And just then (like an answer) a gentleman brushed against me going by, gave me a meaning look, and turned into a close. I knew him with the tail of my eye - it was Stewart the Writer; and, blessing my good fortune, turned in to follow him. As soon as I had entered the close I saw him standing in the mouth of a stair, where he made me a signal and immediately vanished. Seven storeys up, there he was again in a house door, the which he looked behind us after we had entered. The house was quite dismantled, with not a stick of furniture; indeed, it was one of which Stewart had the letting in his hands.
"We'll have to sit upon the floor," said he; "but we're safe here for the time being, and I've been wearying to see ye, Mr. Balfour."

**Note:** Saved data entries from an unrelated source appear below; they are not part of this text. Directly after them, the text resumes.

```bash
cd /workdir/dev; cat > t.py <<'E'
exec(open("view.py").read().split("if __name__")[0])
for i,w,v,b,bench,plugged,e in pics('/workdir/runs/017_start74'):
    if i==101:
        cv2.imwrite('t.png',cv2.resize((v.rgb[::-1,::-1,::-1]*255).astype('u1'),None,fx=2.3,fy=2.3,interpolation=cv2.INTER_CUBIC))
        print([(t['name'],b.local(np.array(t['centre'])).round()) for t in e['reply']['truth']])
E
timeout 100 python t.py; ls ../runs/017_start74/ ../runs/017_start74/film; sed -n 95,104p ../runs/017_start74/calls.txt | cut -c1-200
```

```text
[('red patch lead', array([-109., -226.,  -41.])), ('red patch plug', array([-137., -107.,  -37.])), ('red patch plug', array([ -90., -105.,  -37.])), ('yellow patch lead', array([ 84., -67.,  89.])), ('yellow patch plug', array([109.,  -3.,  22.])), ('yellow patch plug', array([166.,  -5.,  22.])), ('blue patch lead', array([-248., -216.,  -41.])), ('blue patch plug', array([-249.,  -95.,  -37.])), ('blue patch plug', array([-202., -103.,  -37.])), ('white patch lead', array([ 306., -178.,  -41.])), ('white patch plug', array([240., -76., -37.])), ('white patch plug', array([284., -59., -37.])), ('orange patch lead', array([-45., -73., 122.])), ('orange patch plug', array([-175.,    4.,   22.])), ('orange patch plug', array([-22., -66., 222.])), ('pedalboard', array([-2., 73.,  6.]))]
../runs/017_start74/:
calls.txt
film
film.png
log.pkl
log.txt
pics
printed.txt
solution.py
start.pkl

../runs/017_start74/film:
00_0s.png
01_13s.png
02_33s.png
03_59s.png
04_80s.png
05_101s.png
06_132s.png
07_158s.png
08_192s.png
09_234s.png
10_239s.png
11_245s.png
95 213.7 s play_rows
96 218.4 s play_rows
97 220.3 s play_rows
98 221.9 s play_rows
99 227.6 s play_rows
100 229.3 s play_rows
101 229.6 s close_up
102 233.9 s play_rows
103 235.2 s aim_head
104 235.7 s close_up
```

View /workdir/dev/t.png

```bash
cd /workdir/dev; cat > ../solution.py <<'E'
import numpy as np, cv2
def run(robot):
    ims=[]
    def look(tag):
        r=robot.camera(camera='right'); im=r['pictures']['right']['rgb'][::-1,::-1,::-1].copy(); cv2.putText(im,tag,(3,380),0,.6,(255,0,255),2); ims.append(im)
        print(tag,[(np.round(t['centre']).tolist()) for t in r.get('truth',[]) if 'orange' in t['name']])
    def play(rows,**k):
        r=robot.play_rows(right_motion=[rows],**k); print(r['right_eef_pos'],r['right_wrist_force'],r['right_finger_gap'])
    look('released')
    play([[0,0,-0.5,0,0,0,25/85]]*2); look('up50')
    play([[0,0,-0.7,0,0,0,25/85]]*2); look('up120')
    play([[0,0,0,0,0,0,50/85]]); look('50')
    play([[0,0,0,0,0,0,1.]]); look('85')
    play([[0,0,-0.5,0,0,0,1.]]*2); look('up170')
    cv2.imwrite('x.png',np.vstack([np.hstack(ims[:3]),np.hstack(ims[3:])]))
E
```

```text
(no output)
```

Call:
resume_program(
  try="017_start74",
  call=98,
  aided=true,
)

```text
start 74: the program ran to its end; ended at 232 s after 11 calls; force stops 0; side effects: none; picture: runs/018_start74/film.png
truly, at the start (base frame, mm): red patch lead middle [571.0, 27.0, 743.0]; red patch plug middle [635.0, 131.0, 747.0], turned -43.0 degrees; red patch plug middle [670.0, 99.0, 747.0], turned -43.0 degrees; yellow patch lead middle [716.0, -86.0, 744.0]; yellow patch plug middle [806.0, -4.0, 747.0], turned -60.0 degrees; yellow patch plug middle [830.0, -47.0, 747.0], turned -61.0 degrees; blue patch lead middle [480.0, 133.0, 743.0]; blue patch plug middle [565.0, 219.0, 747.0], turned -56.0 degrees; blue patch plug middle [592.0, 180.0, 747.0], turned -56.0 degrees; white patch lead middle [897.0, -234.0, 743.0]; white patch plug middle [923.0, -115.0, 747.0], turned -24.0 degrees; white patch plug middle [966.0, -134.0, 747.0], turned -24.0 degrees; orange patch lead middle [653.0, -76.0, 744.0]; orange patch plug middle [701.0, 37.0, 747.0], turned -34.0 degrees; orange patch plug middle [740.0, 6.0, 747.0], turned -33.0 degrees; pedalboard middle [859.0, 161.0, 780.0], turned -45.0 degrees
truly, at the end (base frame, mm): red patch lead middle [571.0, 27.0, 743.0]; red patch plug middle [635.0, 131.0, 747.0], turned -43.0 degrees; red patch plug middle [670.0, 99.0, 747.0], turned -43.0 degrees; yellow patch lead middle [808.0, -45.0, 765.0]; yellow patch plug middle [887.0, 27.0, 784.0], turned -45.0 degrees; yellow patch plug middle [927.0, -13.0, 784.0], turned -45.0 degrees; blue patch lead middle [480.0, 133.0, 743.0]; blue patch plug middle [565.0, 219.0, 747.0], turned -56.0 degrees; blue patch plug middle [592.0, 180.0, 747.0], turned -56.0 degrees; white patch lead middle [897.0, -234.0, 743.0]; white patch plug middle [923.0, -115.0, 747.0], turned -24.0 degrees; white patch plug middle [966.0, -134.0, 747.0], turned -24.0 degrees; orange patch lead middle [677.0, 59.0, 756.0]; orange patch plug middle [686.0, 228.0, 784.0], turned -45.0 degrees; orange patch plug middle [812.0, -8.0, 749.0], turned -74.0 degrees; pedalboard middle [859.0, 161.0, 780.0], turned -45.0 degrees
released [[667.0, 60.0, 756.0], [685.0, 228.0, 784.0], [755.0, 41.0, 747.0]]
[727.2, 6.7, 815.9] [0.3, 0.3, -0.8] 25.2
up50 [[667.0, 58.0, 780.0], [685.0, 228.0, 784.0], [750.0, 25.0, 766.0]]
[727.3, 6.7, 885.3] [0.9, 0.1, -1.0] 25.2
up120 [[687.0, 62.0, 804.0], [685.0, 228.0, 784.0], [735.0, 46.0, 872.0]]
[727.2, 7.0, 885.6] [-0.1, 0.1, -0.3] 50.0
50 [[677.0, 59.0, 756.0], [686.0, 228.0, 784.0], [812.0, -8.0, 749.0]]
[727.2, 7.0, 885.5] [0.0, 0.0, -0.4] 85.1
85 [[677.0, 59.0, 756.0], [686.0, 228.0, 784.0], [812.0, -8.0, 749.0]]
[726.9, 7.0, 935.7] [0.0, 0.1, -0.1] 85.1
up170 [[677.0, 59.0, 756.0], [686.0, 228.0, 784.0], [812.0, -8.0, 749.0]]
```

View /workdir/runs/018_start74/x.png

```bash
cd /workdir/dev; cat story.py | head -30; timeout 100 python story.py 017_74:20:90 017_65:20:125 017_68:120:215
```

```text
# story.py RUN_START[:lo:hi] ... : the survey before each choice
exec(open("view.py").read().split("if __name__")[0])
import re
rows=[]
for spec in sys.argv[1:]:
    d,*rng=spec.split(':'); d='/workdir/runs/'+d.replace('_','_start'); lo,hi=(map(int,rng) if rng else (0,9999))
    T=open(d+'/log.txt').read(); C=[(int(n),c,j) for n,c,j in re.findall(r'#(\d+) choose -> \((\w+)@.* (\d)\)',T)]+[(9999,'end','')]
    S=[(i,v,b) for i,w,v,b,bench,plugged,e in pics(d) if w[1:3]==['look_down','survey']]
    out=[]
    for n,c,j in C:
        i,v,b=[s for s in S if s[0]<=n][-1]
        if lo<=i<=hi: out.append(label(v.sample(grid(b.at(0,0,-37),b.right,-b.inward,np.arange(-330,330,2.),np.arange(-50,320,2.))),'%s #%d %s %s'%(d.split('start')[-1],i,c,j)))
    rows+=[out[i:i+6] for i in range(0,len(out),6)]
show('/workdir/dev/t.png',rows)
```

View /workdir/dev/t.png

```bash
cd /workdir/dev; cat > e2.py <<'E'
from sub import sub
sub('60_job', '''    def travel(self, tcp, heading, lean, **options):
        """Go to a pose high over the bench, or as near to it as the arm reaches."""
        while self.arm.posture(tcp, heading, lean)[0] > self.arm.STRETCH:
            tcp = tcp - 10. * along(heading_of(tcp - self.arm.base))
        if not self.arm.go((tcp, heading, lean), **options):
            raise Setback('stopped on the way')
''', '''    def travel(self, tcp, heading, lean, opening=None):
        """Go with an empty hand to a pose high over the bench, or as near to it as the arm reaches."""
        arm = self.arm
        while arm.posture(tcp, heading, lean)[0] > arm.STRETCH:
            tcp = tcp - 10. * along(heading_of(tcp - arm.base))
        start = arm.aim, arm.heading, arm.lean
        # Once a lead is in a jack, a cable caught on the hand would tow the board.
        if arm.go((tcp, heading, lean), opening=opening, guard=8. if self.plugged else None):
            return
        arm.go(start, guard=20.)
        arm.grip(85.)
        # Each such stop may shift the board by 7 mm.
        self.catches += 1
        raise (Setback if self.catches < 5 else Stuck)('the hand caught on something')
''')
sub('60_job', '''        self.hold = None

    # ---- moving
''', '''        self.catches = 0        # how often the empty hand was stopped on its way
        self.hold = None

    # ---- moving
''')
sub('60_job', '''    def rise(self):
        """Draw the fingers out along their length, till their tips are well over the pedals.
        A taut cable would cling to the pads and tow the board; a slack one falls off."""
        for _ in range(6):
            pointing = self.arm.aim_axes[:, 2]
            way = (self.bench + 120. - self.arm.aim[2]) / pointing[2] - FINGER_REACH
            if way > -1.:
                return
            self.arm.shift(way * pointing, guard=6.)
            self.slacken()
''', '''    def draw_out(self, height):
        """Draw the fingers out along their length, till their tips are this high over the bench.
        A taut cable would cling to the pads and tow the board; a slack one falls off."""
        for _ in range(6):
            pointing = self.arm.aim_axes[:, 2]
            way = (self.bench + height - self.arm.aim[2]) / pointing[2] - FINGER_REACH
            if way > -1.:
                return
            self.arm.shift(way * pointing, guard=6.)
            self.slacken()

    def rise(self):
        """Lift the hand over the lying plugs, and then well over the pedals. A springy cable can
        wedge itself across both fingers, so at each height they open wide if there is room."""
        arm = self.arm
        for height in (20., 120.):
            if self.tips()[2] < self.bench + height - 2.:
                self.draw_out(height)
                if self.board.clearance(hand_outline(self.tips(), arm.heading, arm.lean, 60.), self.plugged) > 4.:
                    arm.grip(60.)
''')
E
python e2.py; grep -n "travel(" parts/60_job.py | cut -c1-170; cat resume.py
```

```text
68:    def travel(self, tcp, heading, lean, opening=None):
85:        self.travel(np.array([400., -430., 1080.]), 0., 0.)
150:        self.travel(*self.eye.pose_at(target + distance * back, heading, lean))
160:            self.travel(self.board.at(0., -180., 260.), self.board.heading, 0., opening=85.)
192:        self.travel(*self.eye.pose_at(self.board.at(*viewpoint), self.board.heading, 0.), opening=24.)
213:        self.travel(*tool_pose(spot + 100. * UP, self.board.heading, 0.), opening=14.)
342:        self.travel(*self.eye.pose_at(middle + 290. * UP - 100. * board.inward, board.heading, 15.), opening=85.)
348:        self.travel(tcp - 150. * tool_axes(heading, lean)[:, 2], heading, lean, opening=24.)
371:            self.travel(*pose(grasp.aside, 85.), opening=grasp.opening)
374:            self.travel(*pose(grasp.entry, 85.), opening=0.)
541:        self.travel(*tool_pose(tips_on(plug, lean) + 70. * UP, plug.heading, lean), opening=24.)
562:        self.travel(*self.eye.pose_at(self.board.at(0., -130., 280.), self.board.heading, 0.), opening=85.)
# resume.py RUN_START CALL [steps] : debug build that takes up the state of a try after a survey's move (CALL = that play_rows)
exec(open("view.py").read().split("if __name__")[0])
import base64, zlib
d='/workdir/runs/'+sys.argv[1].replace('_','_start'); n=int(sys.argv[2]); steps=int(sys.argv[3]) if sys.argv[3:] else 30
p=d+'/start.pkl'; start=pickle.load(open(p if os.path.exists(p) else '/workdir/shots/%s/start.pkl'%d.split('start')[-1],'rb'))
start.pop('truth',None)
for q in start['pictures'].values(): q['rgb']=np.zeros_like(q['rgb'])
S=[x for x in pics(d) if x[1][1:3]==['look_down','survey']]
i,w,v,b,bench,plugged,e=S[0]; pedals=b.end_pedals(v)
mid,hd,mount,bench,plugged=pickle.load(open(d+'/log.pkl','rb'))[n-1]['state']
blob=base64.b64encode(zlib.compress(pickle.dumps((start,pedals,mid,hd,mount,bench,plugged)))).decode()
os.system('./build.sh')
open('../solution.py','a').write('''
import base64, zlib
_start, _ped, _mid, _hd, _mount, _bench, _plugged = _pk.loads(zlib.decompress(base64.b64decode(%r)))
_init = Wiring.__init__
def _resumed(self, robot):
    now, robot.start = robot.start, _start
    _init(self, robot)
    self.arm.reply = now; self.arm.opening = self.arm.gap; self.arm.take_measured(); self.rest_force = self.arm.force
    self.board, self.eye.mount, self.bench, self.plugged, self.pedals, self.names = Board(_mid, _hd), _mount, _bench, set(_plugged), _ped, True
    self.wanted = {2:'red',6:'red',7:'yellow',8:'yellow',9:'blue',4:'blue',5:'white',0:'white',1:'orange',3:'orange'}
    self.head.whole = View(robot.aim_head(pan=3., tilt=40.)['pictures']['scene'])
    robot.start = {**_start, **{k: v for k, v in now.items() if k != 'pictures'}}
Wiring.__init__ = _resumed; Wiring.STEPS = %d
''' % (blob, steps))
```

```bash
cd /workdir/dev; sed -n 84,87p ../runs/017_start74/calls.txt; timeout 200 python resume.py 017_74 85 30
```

"How's it with Alan?" I asked.
"Brawly," said he. "Andie picks him up at Gillane sands to-morrow, Wednesday. He was keen to say good-bye to ye, but the way that things were going, I was feared the pair of ye was maybe best apart. And that brings me to the essential: how does your business speed?"
"Why," said I, "I was told only this morning that my testimony was accepted, and I was to travel to Inverary with the Advocate, no less."
"Hout awa!" cried Stewart. "I'll never believe that."
"I have maybe a suspicion of my own," says I, "but I would like fine to hear your reasons."
"Well, I tell ye fairly, I'm horn-mad," cries Stewart. "If my one hand could pull their Government down I would pluck it like a rotten apple. I'm doer for Appin and for James of the Glens; and, of course, it's my duty to defend my kinsman for his life. Hear how it goes with me, and I'll leave the judgment of it to yourself. The first thing they have to do is to get rid of Alan. They cannae bring in James as art and part until they've brought in Alan first as principal; that's sound law: they could never put the cart before the horse."
"And how are they to bring in Alan till they can catch him?" says I.
"Ah, but there is a way to evite that arrestment," said he. "Sound law, too. It would be a bonny thing if, by the escape of one ill-doer another was to go scatheless, and the remeid is to summon the principal and put him to outlawry for the non-compearance. Now there's four places where a person can be summoned: at his dwelling-house; at a place where he has resided forty days; at the head burgh of the shire where he ordinarily resorts; or lastly (if there be ground to think him forth of Scotland) at the cross of Edinburgh, and the pier and shore of Leith, for sixty days. The purpose of which last provision is evident upon its face: being that outgoing ships may have time to carry news of the transaction, and the summonsing be something other than a form. Now take the case of Alan. He has no dwelling-house that ever I could hear of; I would be obliged if anyone would show me where he has lived forty days together since the '45; there is no shire where he resorts whether ordinarily or extraordinarily; if he has a domicile at all, which I misdoubt, it must be with his regiment in France; and if he is not yet forth of Scotland (as we happen to know and they happen to guess) it must be evident to the most dull it's what he's aiming for. Where, then, and what way should he be summoned? I ask it at yourself, a layman."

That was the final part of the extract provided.